こどもと読むたくさんのふしぎ

福音館書店の月刊誌「たくさんのふしぎ」を読んだ記録です。

海鳥の島(第72号)

鹿児島住みの頃、ご主人が公立学校の教師という友人・知人がちらほらいた。一様に気にしていたのが「いつ離島ノルマをやるか?」ということだった。子供たちが大きくなってしまうと一緒に動きづらくなる。末子が小学校を卒業するまでに離島勤務を終えたいということなのだ。友人の一人は、○○さんとこは去年大島(奄美)行ったし、うちも来年あたり来て欲しいのよと憂い顔でつぶやいていた。子供の重要なライフイベント(とくに受験)に重なることを考えると、単身赴任という選択もあるとはいえ悩ましいところだ。

学校はともかく、企業の転勤は「会社への忠誠心を試されている」みたいな物言いをされることがある。

このへんな労働慣行(既婚で住宅ローンを背負った社員を地方の工場に転勤させる)は、まだ日本にあるのです。たぶん - 斗比主閲子の姑日記

夫の業種の場合、忠誠心というよりは、表向き「馴れ合い(癒着)を防ぐ」「社内活性化のため」というお題目だ。
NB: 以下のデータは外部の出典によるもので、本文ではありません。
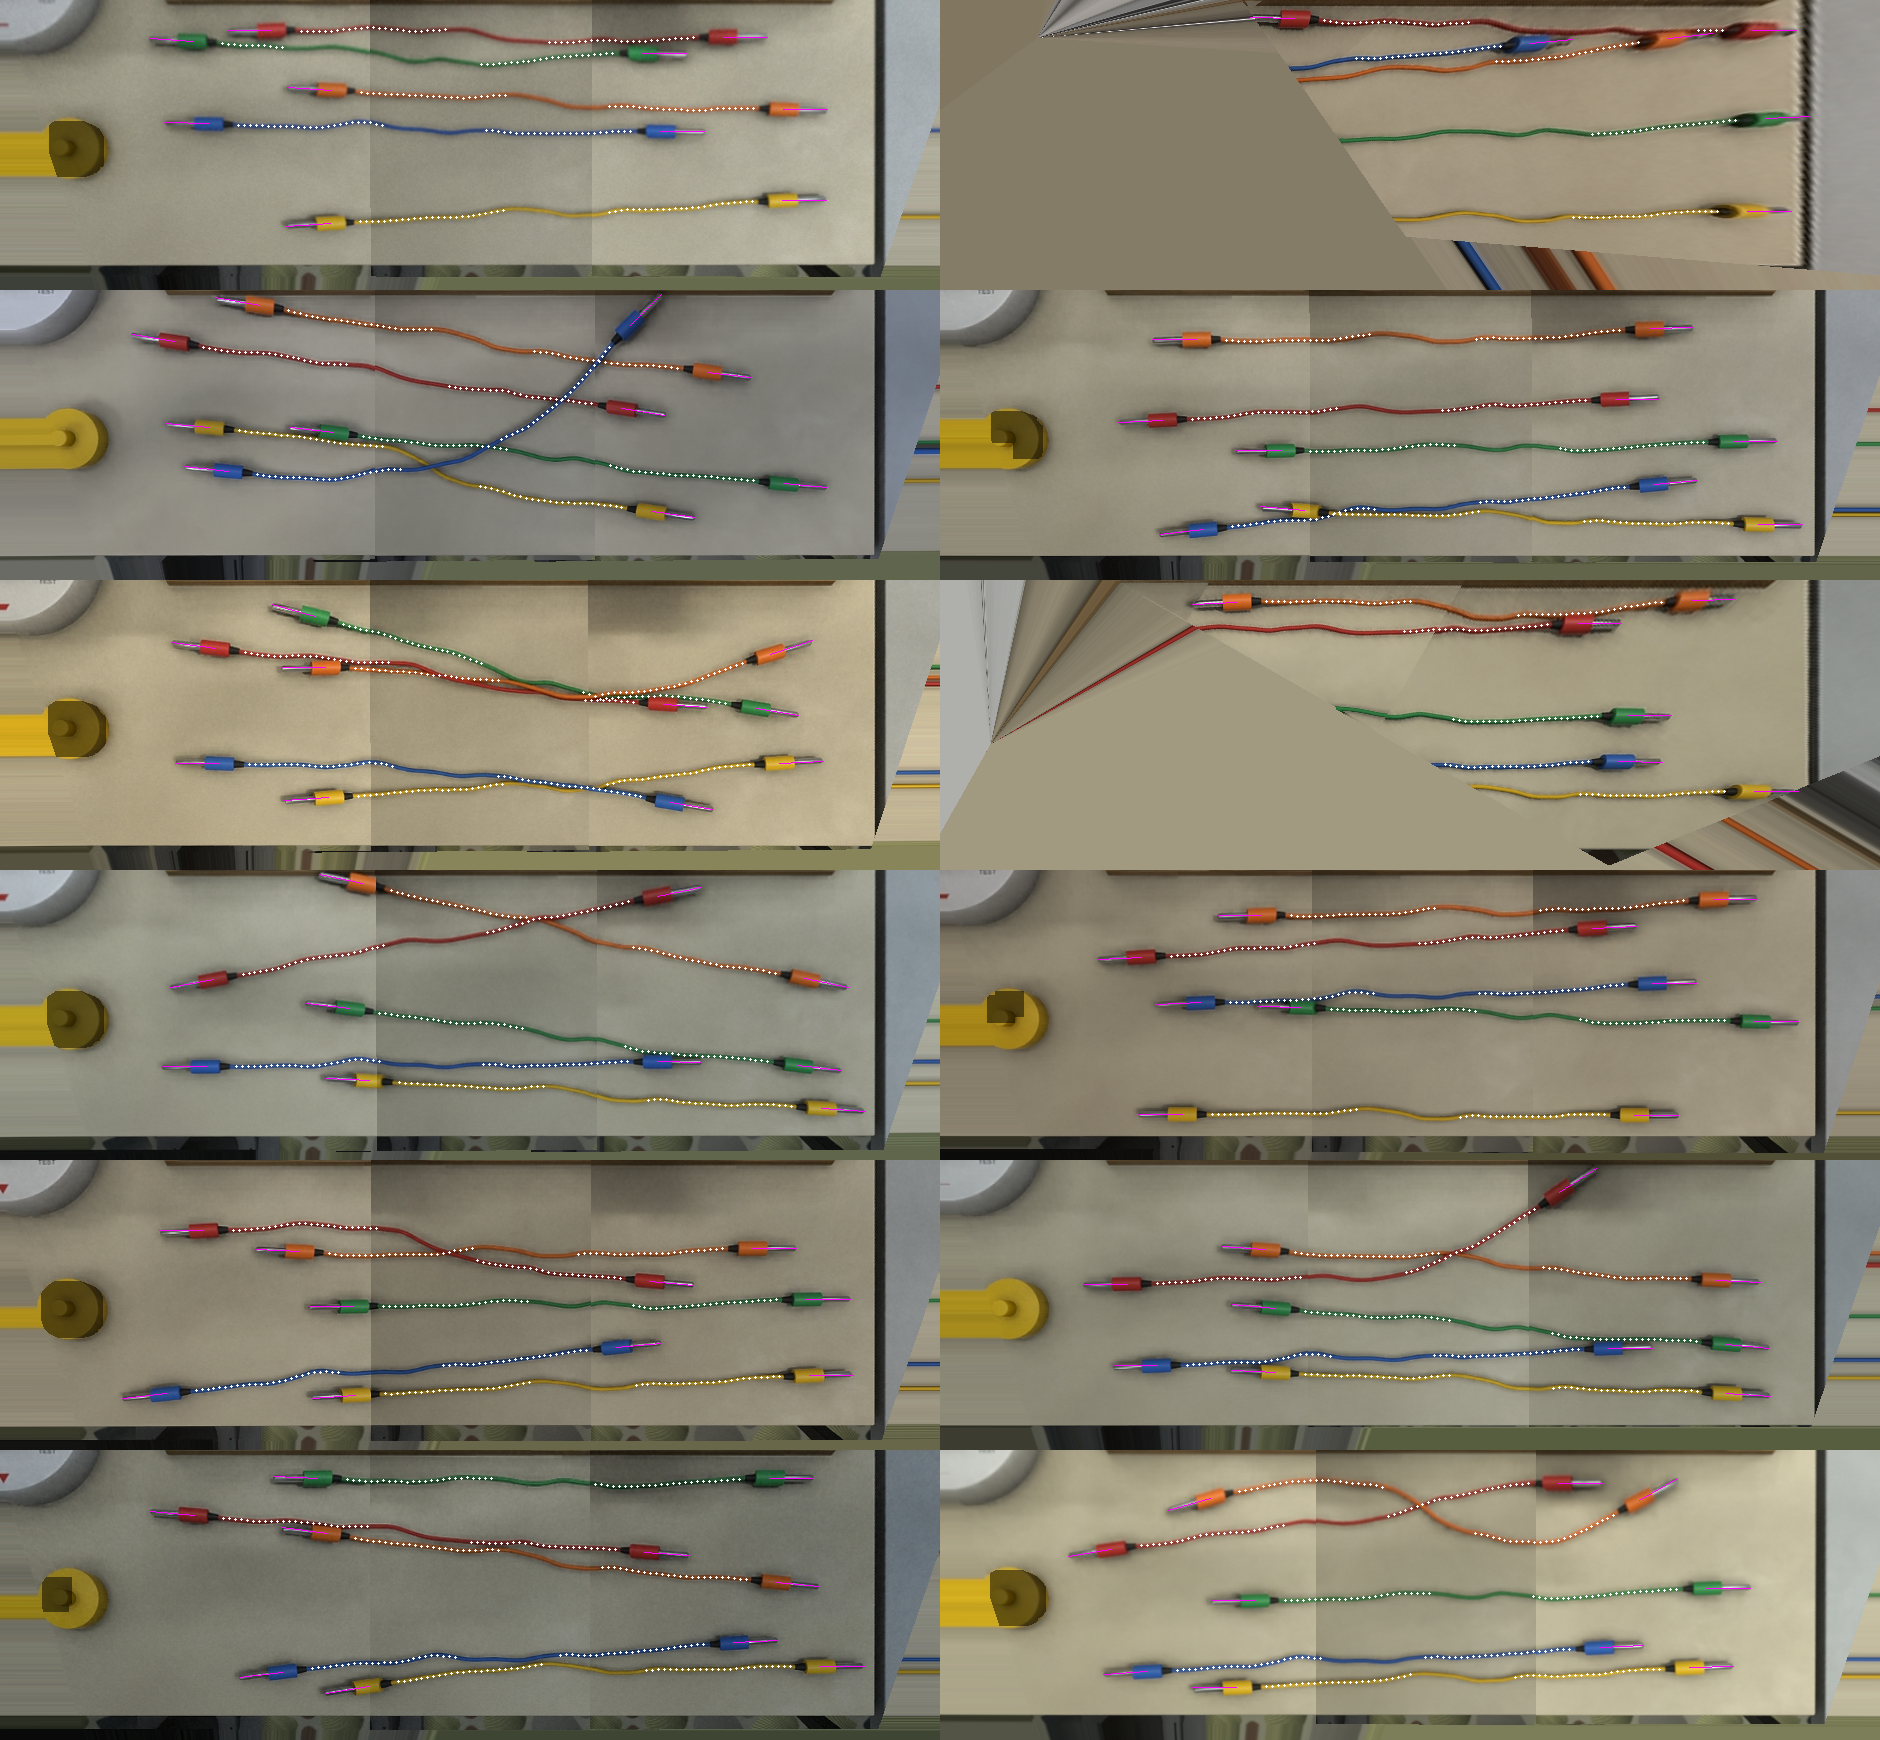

ご主人が「真の意味で忠誠心が必要な職業」に就く知人は、帯同不可の離島勤務の辞令が出て、泣く泣く単身赴任で送り出したりしていた。勤務地はかなり遠く離れた島で年に数回会えるかどうか。お子さんも小さいのに大変だなあと思った覚えがある。

 

この本の作者、寺沢孝毅氏は自ら「希望して島にある小学校に教師として赴任した」人。「1992年、天売島での10年間の教員生活の後に退職。そのまま天売島に住み着く」ということなので、この本が出た1年後には、海鳥保護や写真家としての活動を始めたことになる。

PROFILE | TERRA images 寺沢孝毅 Official site

ヤマネはねぼすけ? (たくさんのふしぎ傑作集)(第90号)』の湊秋作氏もそうだが、子供たちが暮らす、その土地を愛する人が教師であるというのは幸せなことだ。

天売小学校の校歌(校 歌 | teuri-jhs)には、

“オロロンの 声すみとおり”

という一節があるが、「オロロン」すなわちウミガラスは「2010年には天売島で19羽が飛来し数つがいが繁殖するのみであった」という状況だった。

1991年、本号出版の時点でもはや、オロロンチョウ(ウミガラス)の減少について語る、島の老人の話が出てくるのだ。

ウミネコオオセグロカモメのほうは、もともとこんなにいなかった。人間がすてたざんぱんや魚が、やつらのいいえさになるんだもの。いくらでも増えるせよう。カラスだっておんなじよ。カラスやオオセグロカモメが、オロロンチョウの卵やひなを食いあらすから、オロロンチョウはへるいっぽうよ。

人口減少社会をむかえた日本では、このまま行けば(移民の受け入れなどしなければ)人間の営み自体減っていくことになる。人口すなわち人手が減るということは、作者のような方々が行っている動植物の保護活動が立ち行かなくなる恐れもある。逆に人間の営みが減れば、環境も変わり減ってしまった動植物も回復するかも……とぼんやり考えてみたが、そう単純な話ではないのかもしれない。